John Colyandro, who worked for Karl Rove, was laundering Tom Delay's TRMPAC money while on Greg Abbott's campaign payroll during 2002. Colyandro has been indicted for money laundering and also faces 13 charges of unlawful acceptance of corporate political contributions.
Abbott's biggest donor is Bob Perry, tycoon homebuilder and financier of Karl Rove's Swift Boat smear campaign tactics.I have a burning desire to discover those doctor's names and see if they happen to show up on Abbott's Texas Ethics Commission report. I do note that doctors seem to contribute heavily to Abbott.
This isn't, by any means, an exhaustive list of the things which should not be entrusted to Attorney General Greg Abbott so please, just because you don't see something here, don't assume that Attorney General Greg Abbott can be trusted to care for it.
In fact, it would be best if you just didn't trust Attorney General Greg Abbott.
Ok.
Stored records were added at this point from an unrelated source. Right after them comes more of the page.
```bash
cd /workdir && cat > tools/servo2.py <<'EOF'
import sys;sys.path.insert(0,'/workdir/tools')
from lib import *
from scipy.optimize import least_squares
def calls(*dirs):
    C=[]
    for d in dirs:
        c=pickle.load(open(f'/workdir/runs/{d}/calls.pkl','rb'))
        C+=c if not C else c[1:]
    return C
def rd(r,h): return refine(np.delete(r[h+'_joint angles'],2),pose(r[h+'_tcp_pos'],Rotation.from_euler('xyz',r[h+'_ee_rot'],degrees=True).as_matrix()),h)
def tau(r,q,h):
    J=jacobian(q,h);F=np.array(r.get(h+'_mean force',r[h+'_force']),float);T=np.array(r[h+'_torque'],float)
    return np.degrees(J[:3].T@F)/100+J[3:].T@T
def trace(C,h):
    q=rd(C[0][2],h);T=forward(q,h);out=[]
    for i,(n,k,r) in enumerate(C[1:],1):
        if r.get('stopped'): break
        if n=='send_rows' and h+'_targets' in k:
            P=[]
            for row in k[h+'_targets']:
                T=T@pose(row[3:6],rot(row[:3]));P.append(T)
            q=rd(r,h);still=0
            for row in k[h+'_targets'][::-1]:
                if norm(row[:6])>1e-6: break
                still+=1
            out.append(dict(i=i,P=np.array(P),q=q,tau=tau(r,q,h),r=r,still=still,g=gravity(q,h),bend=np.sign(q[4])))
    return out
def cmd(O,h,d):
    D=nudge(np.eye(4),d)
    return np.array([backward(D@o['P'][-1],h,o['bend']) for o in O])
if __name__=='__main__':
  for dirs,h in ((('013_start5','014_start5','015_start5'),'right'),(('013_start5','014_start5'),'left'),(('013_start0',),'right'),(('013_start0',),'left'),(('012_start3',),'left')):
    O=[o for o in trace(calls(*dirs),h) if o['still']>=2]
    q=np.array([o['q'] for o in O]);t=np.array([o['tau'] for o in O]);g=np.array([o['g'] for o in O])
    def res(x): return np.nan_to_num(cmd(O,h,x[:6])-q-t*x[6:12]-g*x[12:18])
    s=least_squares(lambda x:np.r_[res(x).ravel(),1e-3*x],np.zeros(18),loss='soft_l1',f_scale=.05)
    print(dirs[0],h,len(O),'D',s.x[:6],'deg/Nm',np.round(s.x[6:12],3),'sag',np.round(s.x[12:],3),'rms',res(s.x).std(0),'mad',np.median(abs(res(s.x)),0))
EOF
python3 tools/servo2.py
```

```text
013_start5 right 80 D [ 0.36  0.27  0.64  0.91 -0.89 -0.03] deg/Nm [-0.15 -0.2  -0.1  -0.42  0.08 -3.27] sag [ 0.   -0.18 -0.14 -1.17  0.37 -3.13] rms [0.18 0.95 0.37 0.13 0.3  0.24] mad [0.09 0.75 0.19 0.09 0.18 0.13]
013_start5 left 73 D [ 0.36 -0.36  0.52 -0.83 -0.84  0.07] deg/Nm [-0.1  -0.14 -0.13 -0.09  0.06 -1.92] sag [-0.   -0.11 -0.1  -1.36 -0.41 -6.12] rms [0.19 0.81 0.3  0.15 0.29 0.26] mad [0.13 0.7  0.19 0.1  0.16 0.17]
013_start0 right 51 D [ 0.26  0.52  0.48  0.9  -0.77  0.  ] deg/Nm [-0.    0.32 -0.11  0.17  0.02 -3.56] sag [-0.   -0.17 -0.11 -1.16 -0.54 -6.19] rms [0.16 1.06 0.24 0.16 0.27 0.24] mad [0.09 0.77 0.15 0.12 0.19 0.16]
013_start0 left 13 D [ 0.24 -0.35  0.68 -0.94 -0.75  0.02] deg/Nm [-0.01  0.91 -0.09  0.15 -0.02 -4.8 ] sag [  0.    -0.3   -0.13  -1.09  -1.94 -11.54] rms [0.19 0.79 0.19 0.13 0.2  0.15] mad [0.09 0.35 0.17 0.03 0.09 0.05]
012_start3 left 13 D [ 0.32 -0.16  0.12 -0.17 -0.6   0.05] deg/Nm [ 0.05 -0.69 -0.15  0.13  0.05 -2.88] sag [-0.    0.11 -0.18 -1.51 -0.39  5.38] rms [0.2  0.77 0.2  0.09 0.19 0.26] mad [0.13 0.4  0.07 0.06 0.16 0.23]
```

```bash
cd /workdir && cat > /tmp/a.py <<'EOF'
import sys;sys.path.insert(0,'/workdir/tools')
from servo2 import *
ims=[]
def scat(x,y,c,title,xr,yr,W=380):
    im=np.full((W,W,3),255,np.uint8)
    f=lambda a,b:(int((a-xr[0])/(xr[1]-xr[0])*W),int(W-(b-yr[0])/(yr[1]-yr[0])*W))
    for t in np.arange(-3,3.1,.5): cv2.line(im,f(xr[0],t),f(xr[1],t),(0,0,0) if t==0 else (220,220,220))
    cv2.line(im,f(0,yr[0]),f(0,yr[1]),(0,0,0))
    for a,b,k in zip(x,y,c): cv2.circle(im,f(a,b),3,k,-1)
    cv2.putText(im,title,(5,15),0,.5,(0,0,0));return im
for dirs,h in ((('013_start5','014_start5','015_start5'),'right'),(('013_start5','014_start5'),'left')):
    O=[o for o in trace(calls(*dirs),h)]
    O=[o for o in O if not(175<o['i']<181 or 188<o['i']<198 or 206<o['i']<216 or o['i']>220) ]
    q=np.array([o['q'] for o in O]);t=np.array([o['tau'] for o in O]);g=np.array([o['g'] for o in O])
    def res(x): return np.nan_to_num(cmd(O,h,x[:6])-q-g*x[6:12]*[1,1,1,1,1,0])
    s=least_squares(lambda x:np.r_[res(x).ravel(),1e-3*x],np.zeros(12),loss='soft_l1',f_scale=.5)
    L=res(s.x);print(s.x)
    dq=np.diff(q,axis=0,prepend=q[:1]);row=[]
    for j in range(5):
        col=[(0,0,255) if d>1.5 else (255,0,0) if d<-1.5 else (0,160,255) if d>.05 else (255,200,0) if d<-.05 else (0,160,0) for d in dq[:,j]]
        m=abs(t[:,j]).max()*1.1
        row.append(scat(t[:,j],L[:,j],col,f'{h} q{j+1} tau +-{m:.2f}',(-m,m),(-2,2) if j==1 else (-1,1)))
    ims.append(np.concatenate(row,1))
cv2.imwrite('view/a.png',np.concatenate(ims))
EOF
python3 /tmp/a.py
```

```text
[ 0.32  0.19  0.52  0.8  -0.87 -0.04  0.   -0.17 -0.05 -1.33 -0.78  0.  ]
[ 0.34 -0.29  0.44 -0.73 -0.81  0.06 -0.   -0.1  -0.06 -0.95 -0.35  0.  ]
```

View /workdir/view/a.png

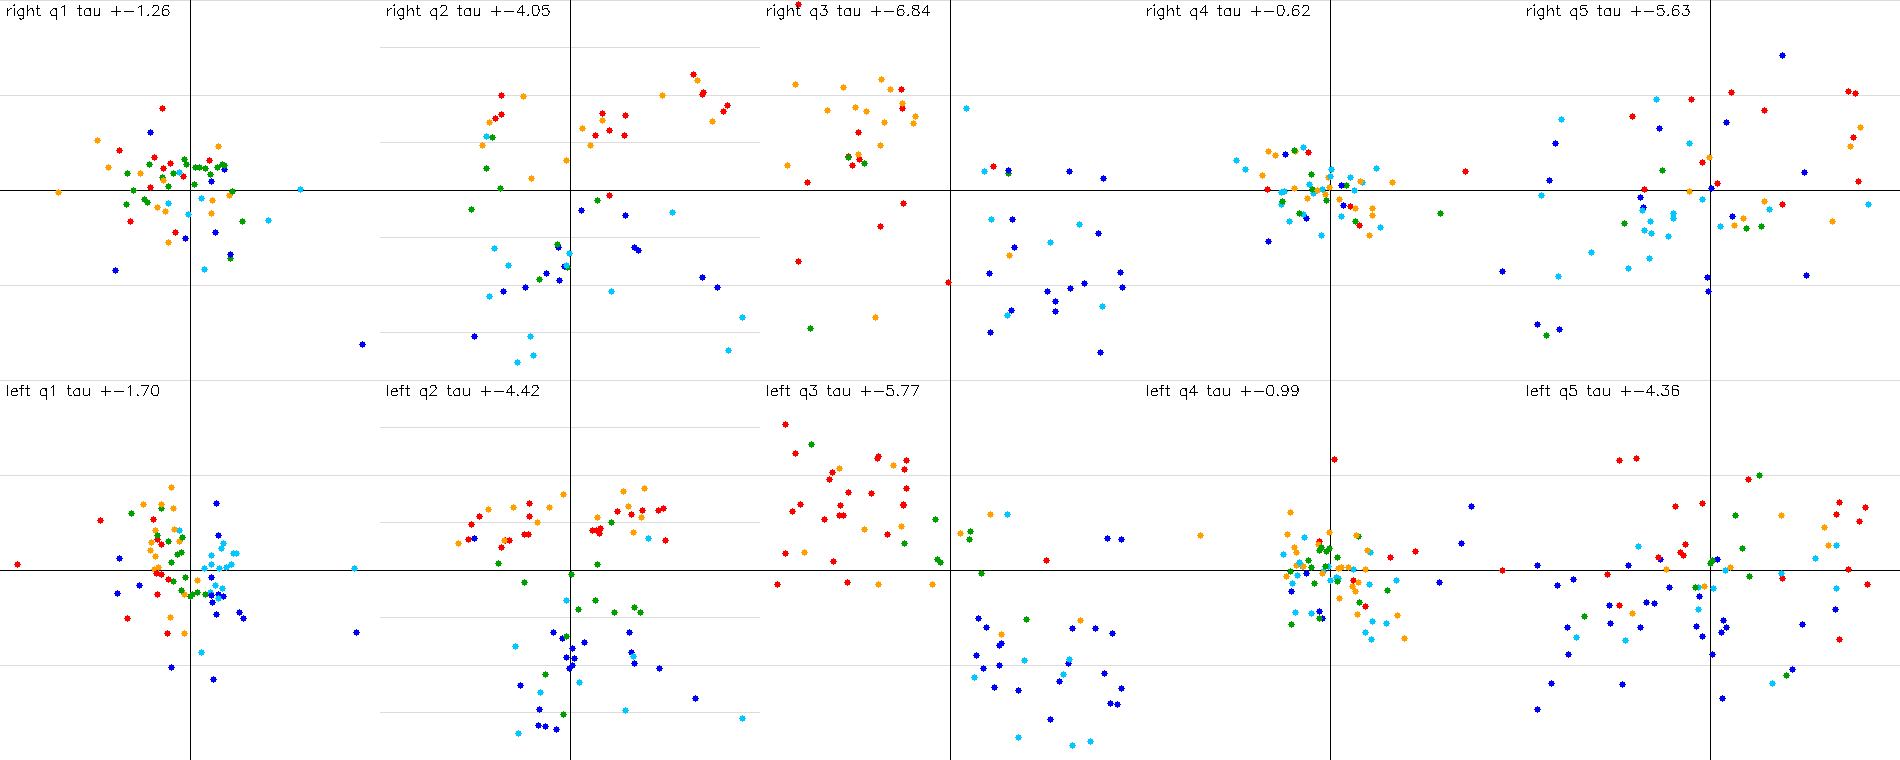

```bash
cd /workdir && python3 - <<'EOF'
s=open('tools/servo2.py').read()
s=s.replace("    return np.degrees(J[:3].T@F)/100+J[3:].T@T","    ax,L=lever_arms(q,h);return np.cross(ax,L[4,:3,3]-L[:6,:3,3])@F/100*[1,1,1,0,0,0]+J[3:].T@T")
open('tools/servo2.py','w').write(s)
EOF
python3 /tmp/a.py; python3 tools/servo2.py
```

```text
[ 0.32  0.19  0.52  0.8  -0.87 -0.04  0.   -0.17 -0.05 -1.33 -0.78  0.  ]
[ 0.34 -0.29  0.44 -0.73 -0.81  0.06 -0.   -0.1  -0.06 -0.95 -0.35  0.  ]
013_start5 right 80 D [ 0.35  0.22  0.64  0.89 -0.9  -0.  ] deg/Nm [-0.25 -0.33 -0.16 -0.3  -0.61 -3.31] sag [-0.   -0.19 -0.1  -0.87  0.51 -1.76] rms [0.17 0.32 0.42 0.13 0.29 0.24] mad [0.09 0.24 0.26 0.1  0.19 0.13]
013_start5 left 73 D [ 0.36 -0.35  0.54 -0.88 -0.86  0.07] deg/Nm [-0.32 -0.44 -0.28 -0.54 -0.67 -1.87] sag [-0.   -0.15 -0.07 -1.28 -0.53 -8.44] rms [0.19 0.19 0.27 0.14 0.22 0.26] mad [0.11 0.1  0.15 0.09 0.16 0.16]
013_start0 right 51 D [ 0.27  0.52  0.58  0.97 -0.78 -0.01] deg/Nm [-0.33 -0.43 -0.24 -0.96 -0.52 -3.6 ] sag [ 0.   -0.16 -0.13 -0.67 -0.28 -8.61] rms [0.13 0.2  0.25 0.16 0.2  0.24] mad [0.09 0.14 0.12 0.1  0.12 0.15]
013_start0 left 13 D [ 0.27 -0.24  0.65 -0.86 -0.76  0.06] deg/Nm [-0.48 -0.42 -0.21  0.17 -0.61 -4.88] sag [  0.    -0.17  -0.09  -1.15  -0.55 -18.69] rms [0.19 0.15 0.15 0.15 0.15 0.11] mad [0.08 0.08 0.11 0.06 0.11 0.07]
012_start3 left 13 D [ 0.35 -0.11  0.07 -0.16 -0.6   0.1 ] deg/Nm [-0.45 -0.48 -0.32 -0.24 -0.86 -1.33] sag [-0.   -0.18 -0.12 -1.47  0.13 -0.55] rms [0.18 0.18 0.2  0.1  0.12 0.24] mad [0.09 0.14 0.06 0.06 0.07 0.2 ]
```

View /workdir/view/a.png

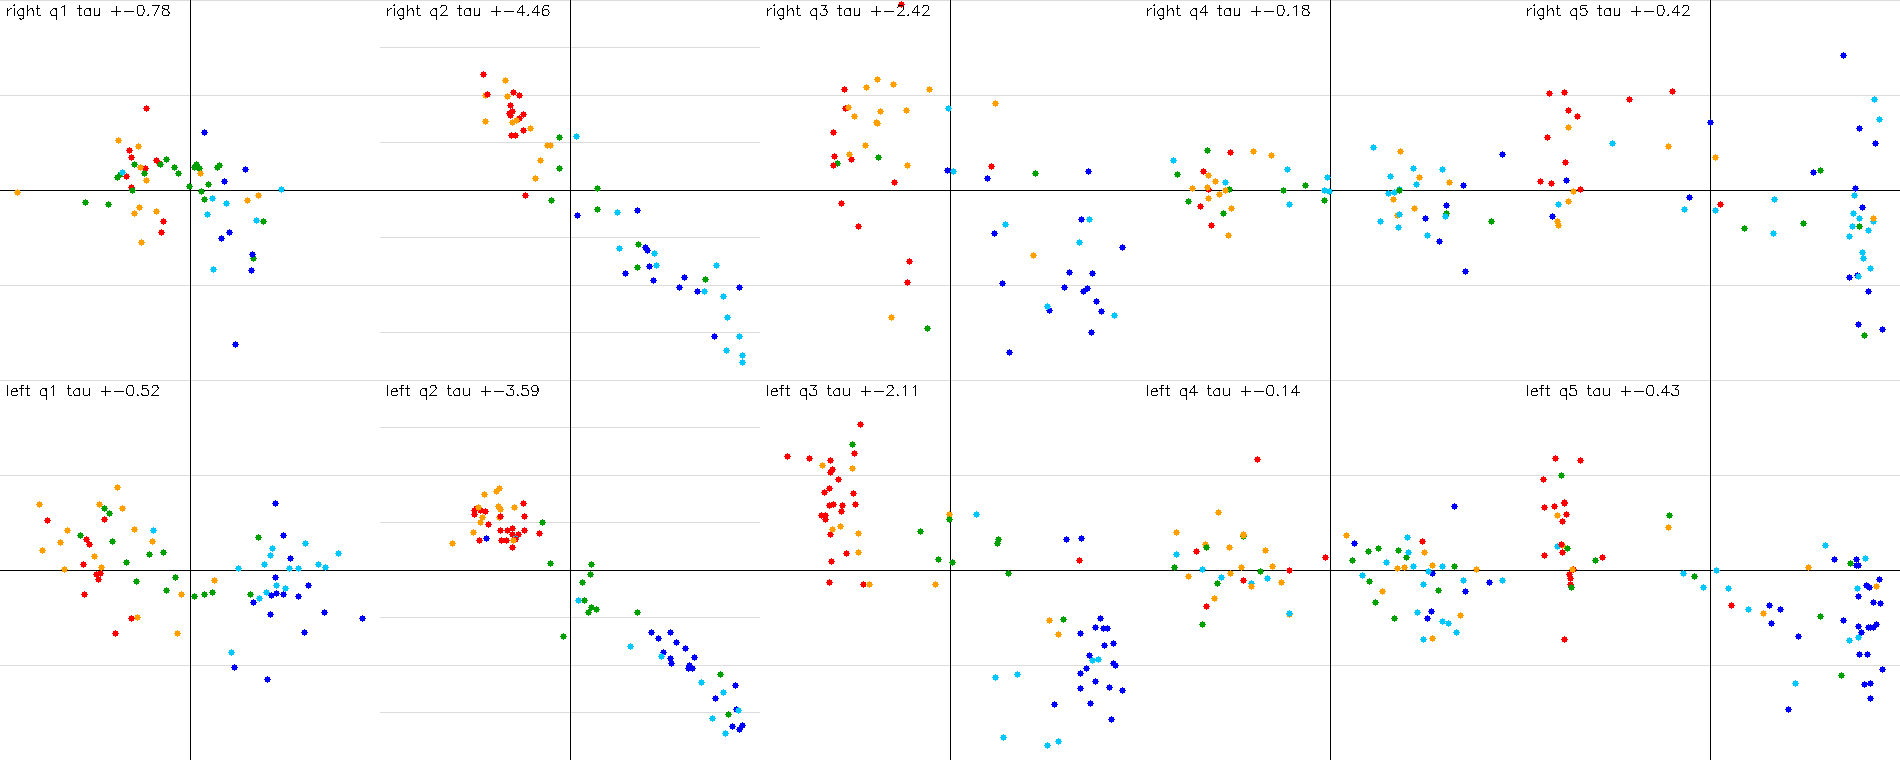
I understand the war on class action suits. Republicans don't want little people to band together to fight the big guys when the big guys do bad things. I understand that companies want plantiffs near death when they begin the process to sue for medical injury. What I don't understand is the battle between the judge who wanted the injured near death and the AG who is a Republican tool.
Capitol Annex reported the story and also David Van Os' response:
“I’m not surprised by this arrogant conduct. Greg Abbott is part of the silk-stocking social clique that runs Texas government as if it were their private club. This it the same Greg Abbott who lets the Texas Department of Transportation hide its contracts with foreign companies, who uses the taxpayers’ money to file legal briefs and maps on behalf of the Republican Party, who employs Tom Delay’s cronies, and who refuses to challenge the oil companies on behalf of the people of Texas. Seizing and then losing working people’s personal medical records from a court file is par for his course.”